Jeremy Hardy is an experienced restauranteur who owns Coastal Kitchen and Mioposto. He contributed to the Forward Seattle effort to repeal Seattle’s $15 minimum wage law and argued repeatedly in support of a sub-minimum wage loophole for employees who receive tips.
What they said
- 9/20/2013: “Having owned numerous restaurants over the past 25 years, this is not one of those Chicken Little moments.… We cannot afford the proposed increase without being given tools such as tip credit.…To raise the minimum wage without providing a tip-credit is a feel-good move akin to smoking pot instead of doing our homework.”
- 6/10/2014: “This is a game changer. The myriad of unintended consequences is too complex to really understand…We are going to adjust using all of the tools at our disposal; pricing, reducing menu offerings, look at operating hours, reducing labor where we can and certainly not opening another business in our beloved Seattle…. It falls somewhere between feeling sad and feeling betrayed that this grenade has been dropped on us.”
- 3/25/2015: "I am not a cry wolf type of person, until this came up…your volumes are starting to come back, starting to make money again, and then, at that point, this $15 an hour thing comes up. I was really angry. "

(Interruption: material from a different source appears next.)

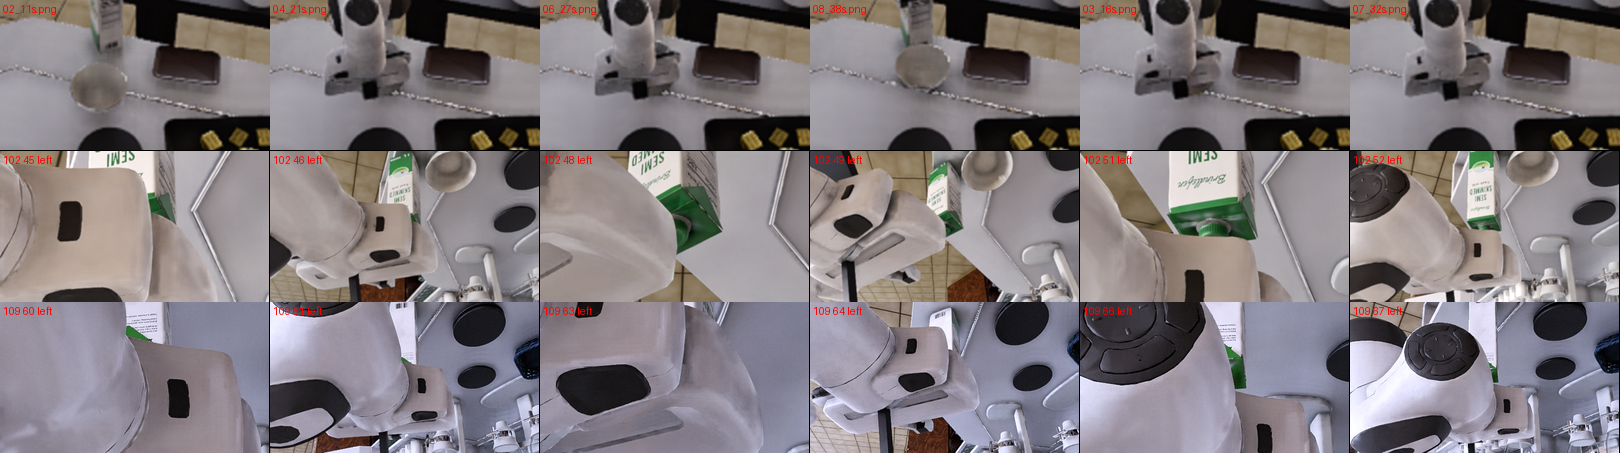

- 5/9/2015: "With the labor pressures that are coming from this $15 eventual minimum-wage increase, we are juggling with razor-sharp daggers," Hardy says. "And if you don't get it right, it's really going to hurt."
What happened
In July 2014, Hardy opened a second outlet of Mioposto in Seattle — the third restaurant under his ownership. A third Mioposto is slated to open in Seattle this summer — meaning Hardy will have doubled the number of restaurants under his ownership since the minimum wage law passed.
All four of his restaurants are in his beloved Seattle.